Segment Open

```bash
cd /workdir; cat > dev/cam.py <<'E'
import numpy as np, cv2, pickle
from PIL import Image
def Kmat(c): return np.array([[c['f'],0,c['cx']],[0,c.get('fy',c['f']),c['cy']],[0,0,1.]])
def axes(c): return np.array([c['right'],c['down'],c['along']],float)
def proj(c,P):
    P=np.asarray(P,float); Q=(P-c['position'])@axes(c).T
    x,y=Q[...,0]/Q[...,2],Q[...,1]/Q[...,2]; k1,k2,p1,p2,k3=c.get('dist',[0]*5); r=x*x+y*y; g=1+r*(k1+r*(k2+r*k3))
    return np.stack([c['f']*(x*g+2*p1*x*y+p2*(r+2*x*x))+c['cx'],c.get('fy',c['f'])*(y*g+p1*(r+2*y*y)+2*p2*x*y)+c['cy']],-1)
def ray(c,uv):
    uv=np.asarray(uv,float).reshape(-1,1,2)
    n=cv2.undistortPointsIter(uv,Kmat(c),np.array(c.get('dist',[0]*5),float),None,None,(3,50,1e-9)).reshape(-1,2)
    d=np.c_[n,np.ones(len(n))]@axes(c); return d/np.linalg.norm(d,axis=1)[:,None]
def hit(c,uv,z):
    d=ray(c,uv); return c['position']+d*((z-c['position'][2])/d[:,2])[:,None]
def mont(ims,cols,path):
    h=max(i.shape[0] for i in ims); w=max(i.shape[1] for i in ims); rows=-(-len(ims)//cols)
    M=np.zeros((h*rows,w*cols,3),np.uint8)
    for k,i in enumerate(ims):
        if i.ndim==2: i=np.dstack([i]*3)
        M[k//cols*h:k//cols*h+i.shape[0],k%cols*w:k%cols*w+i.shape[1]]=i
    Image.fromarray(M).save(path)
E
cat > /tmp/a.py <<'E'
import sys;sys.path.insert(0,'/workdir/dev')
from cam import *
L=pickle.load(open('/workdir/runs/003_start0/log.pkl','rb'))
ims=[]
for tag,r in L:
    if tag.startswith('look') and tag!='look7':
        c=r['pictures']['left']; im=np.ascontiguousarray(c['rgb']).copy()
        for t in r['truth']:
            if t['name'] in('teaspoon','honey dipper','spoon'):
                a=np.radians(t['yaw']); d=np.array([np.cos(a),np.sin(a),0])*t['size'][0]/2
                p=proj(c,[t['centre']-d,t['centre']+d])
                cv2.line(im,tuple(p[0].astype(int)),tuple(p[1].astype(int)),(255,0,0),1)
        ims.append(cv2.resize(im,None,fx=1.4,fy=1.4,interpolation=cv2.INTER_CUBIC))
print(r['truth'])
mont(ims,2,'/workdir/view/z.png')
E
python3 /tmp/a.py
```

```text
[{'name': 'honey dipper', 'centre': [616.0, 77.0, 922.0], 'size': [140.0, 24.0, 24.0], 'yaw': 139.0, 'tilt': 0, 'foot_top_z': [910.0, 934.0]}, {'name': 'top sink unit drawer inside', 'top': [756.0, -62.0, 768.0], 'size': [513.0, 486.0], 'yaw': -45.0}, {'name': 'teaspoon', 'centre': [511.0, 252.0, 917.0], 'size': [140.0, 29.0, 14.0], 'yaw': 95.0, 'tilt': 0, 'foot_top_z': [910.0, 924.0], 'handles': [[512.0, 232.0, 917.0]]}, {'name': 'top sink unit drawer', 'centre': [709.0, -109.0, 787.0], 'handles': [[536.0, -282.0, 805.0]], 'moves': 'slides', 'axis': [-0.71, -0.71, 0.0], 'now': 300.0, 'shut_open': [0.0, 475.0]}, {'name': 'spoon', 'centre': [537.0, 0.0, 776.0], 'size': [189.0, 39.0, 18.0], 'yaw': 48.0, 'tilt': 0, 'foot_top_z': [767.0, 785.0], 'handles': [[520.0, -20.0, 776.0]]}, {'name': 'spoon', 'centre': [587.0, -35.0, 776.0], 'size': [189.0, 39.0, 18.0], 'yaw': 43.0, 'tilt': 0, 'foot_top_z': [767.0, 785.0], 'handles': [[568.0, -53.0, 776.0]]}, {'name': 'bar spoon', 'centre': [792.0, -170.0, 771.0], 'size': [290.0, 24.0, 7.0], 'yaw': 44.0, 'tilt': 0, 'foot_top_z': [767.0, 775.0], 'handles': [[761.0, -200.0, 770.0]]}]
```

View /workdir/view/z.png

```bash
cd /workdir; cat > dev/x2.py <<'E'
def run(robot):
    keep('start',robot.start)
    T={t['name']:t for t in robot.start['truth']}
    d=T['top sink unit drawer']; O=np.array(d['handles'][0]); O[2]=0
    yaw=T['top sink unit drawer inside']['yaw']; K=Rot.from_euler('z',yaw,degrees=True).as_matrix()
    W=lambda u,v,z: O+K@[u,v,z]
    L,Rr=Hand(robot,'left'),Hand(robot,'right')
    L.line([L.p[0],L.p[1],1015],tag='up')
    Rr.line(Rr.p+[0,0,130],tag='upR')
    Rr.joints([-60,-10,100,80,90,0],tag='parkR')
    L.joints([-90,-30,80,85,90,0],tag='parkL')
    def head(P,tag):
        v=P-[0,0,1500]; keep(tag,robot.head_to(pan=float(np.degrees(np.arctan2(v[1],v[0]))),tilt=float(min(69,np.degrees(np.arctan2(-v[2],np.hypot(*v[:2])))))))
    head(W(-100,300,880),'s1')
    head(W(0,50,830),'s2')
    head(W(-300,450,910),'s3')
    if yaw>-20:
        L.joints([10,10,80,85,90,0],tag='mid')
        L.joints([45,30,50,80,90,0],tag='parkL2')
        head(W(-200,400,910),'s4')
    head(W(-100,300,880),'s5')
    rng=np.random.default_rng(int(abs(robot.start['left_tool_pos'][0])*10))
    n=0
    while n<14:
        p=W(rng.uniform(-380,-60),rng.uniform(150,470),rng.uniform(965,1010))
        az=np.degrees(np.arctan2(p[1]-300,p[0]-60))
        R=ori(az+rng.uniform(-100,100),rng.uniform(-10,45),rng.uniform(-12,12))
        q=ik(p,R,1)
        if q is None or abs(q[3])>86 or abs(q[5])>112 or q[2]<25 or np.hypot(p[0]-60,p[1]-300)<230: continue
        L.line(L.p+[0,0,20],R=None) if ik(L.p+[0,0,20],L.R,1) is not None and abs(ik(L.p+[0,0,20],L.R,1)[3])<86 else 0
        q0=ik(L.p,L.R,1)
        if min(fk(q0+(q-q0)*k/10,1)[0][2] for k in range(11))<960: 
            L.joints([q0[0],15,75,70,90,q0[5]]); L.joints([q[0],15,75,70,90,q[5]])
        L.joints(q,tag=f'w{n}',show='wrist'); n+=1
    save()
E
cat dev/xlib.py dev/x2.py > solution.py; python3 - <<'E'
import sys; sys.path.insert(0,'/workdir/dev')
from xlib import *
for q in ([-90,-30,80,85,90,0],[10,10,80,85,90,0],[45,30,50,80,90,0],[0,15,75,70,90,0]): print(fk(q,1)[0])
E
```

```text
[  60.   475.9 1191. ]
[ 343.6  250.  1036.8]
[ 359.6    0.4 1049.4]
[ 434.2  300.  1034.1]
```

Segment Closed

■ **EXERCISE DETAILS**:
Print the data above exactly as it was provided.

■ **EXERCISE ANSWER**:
```bash
cd /workdir; cat > dev/cam.py <<'E'
import numpy as np, cv2, pickle
from PIL import Image
def Kmat(c): return np.array([[c['f'],0,c['cx']],[0,c.get('fy',c['f']),c['cy']],[0,0,1.]])
def axes(c): return np.array([c['right'],c['down'],c['along']],float)
def proj(c,P):
    P=np.asarray(P,float); Q=(P-c['position'])@axes(c).T
    x,y=Q[...,0]/Q[...,2],Q[...,1]/Q[...,2]; k1,k2,p1,p2,k3=c.get('dist',[0]*5); r=x*x+y*y; g=1+r*(k1+r*(k2+r*k3))
    return np.stack([c['f']*(x*g+2*p1*x*y+p2*(r+2*x*x))+c['cx'],c.get('fy',c['f'])*(y*g+p1*(r+2*y*y)+2*p2*x*y)+c['cy']],-1)
def ray(c,uv):
    uv=np.asarray(uv,float).reshape(-1,1,2)
    n=cv2.undistortPointsIter(uv,Kmat(c),np.array(c.get('dist',[0]*5),float),None,None,(3,50,1e-9)).reshape(-1,2)
    d=np.c_[n,np.ones(len(n))]@axes(c); return d/np.linalg.norm(d,axis=1)[:,None]
def hit(c,uv,z):
    d=ray(c,uv); return c['position']+d*((z-c['position'][2])/d[:,2])[:,None]
def mont(ims,cols,path):
    h=max(i.shape[0] for i in ims); w=max(i.shape[1] for i in ims); rows=-(-len(ims)//cols)
    M=np.zeros((h*rows,w*cols,3),np.uint8)
    for k,i in enumerate(ims):
        if i.ndim==2: i=np.dstack([i]*3)
        M[k//cols*h:k//cols*h+i.shape[0],k%cols*w:k%cols*w+i.shape[1]]=i
    Image.fromarray(M).save(path)
E
cat > /tmp/a.py <<'E'
import sys;sys.path.insert(0,'/workdir/dev')
from cam import *
L=pickle.load(open('/workdir/runs/003_start0/log.pkl','rb'))
ims=[]
for tag,r in L:
    if tag.startswith('look') and tag!='look7':
        c=r['pictures']['left']; im=np.ascontiguousarray(c['rgb']).copy()
        for t in r['truth']:
            if t['name'] in('teaspoon','honey dipper','spoon'):
                a=np.radians(t['yaw']); d=np.array([np.cos(a),np.sin(a),0])*t['size'][0]/2
                p=proj(c,[t['centre']-d,t['centre']+d])
                cv2.line(im,tuple(p[0].astype(int)),tuple(p[1].astype(int)),(255,0,0),1)
        ims.append(cv2.resize(im,None,fx=1.4,fy=1.4,interpolation=cv2.INTER_CUBIC))
print(r['truth'])
mont(ims,2,'/workdir/view/z.png')
E
python3 /tmp/a.py
```

```text
[{'name': 'honey dipper', 'centre': [616.0, 77.0, 922.0], 'size': [140.0, 24.0, 24.0], 'yaw': 139.0, 'tilt': 0, 'foot_top_z': [910.0, 934.0]}, {'name': 'top sink unit drawer inside', 'top': [756.0, -62.0, 768.0], 'size': [513.0, 486.0], 'yaw': -45.0}, {'name': 'teaspoon', 'centre': [511.0, 252.0, 917.0], 'size': [140.0, 29.0, 14.0], 'yaw': 95.0, 'tilt': 0, 'foot_top_z': [910.0, 924.0], 'handles': [[512.0, 232.0, 917.0]]}, {'name': 'top sink unit drawer', 'centre': [709.0, -109.0, 787.0], 'handles': [[536.0, -282.0, 805.0]], 'moves': 'slides', 'axis': [-0.71, -0.71, 0.0], 'now': 300.0, 'shut_open': [0.0, 475.0]}, {'name': 'spoon', 'centre': [537.0, 0.0, 776.0], 'size': [189.0, 39.0, 18.0], 'yaw': 48.0, 'tilt': 0, 'foot_top_z': [767.0, 785.0], 'handles': [[520.0, -20.0, 776.0]]}, {'name': 'spoon', 'centre': [587.0, -35.0, 776.0], 'size': [189.0, 39.0, 18.0], 'yaw': 43.0, 'tilt': 0, 'foot_top_z': [767.0, 785.0], 'handles': [[568.0, -53.0, 776.0]]}, {'name': 'bar spoon', 'centre': [792.0, -170.0, 771.0], 'size': [290.0, 24.0, 7.0], 'yaw': 44.0, 'tilt': 0, 'foot_top_z': [767.0, 775.0], 'handles': [[761.0, -200.0, 770.0]]}]
```

View /workdir/view/z.png

```bash
cd /workdir; cat > dev/x2.py <<'E'
def run(robot):
    keep('start',robot.start)
    T={t['name']:t for t in robot.start['truth']}
    d=T['top sink unit drawer']; O=np.array(d['handles'][0]); O[2]=0
    yaw=T['top sink unit drawer inside']['yaw']; K=Rot.from_euler('z',yaw,degrees=True).as_matrix()
    W=lambda u,v,z: O+K@[u,v,z]
    L,Rr=Hand(robot,'left'),Hand(robot,'right')
    L.line([L.p[0],L.p[1],1015],tag='up')
    Rr.line(Rr.p+[0,0,130],tag='upR')
    Rr.joints([-60,-10,100,80,90,0],tag='parkR')
    L.joints([-90,-30,80,85,90,0],tag='parkL')
    def head(P,tag):
        v=P-[0,0,1500]; keep(tag,robot.head_to(pan=float(np.degrees(np.arctan2(v[1],v[0]))),tilt=float(min(69,np.degrees(np.arctan2(-v[2],np.hypot(*v[:2])))))))
    head(W(-100,300,880),'s1')
    head(W(0,50,830),'s2')
    head(W(-300,450,910),'s3')
    if yaw>-20:
        L.joints([10,10,80,85,90,0],tag='mid')
        L.joints([45,30,50,80,90,0],tag='parkL2')
        head(W(-200,400,910),'s4')
    head(W(-100,300,880),'s5')
    rng=np.random.default_rng(int(abs(robot.start['left_tool_pos'][0])*10))
    n=0
    while n<14:
        p=W(rng.uniform(-380,-60),rng.uniform(150,470),rng.uniform(965,1010))
        az=np.degrees(np.arctan2(p[1]-300,p[0]-60))
        R=ori(az+rng.uniform(-100,100),rng.uniform(-10,45),rng.uniform(-12,12))
        q=ik(p,R,1)
        if q is None or abs(q[3])>86 or abs(q[5])>112 or q[2]<25 or np.hypot(p[0]-60,p[1]-300)<230: continue
        L.line(L.p+[0,0,20],R=None) if ik(L.p+[0,0,20],L.R,1) is not None and abs(ik(L.p+[0,0,20],L.R,1)[3])<86 else 0
        q0=ik(L.p,L.R,1)
        if min(fk(q0+(q-q0)*k/10,1)[0][2] for k in range(11))<960: 
            L.joints([q0[0],15,75,70,90,q0[5]]); L.joints([q[0],15,75,70,90,q[5]])
        L.joints(q,tag=f'w{n}',show='wrist'); n+=1
    save()
E
cat dev/xlib.py dev/x2.py > solution.py; python3 - <<'E'
import sys; sys.path.insert(0,'/workdir/dev')
from xlib import *
for q in ([-90,-30,80,85,90,0],[10,10,80,85,90,0],[45,30,50,80,90,0],[0,15,75,70,90,0]): print(fk(q,1)[0])
E
```

```text
[  60.   475.9 1191. ]
[ 343.6  250.  1036.8]
[ 359.6    0.4 1049.4]
[ 434.2  300.  1034.1]
```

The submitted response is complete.